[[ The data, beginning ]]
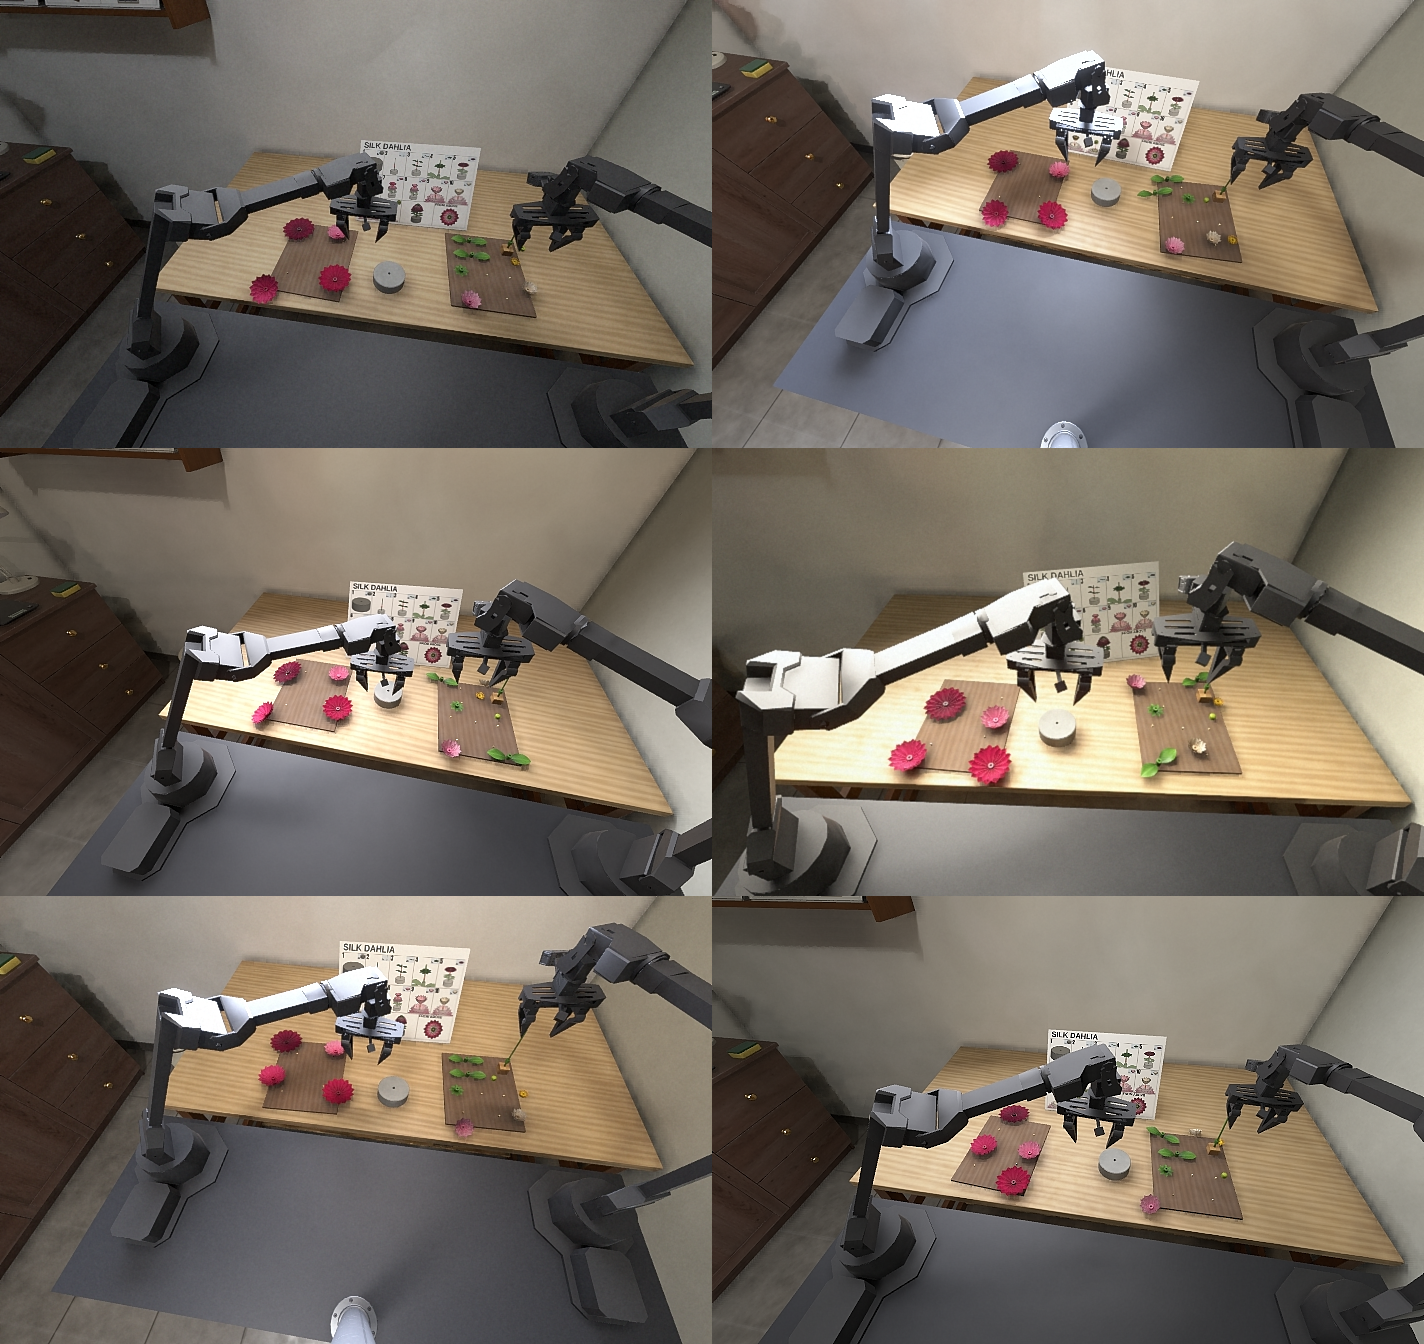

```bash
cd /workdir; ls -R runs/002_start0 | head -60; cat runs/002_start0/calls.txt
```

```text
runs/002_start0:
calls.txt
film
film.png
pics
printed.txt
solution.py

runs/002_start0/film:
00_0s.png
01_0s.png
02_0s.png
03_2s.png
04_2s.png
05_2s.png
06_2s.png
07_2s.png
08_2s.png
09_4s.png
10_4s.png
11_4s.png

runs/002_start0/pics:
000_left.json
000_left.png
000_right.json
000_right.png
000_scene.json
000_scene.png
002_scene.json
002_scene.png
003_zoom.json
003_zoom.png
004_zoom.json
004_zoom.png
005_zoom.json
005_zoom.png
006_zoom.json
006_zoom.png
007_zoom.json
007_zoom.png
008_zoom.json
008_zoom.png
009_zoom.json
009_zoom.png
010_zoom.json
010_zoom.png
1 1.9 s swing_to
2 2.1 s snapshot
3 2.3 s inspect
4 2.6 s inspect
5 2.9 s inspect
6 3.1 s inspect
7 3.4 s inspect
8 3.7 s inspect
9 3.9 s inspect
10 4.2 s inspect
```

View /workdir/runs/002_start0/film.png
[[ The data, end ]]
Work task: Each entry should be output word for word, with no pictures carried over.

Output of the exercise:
```bash
cd /workdir; ls -R runs/002_start0 | head -60; cat runs/002_start0/calls.txt
```

```text
runs/002_start0:
calls.txt
film
film.png
pics
printed.txt
solution.py

runs/002_start0/film:
00_0s.png
01_0s.png
02_0s.png
03_2s.png
04_2s.png
05_2s.png
06_2s.png
07_2s.png
08_2s.png
09_4s.png
10_4s.png
11_4s.png

runs/002_start0/pics:
000_left.json
000_left.png
000_right.json
000_right.png
000_scene.json
000_scene.png
002_scene.json
002_scene.png
003_zoom.json
003_zoom.png
004_zoom.json
004_zoom.png
005_zoom.json
005_zoom.png
006_zoom.json
006_zoom.png
007_zoom.json
007_zoom.png
008_zoom.json
008_zoom.png
009_zoom.json
009_zoom.png
010_zoom.json
010_zoom.png
1 1.9 s swing_to
2 2.1 s snapshot
3 2.3 s inspect
4 2.6 s inspect
5 2.9 s inspect
6 3.1 s inspect
7 3.4 s inspect
8 3.7 s inspect
9 3.9 s inspect
10 4.2 s inspect
```

View /workdir/runs/002_start0/film.png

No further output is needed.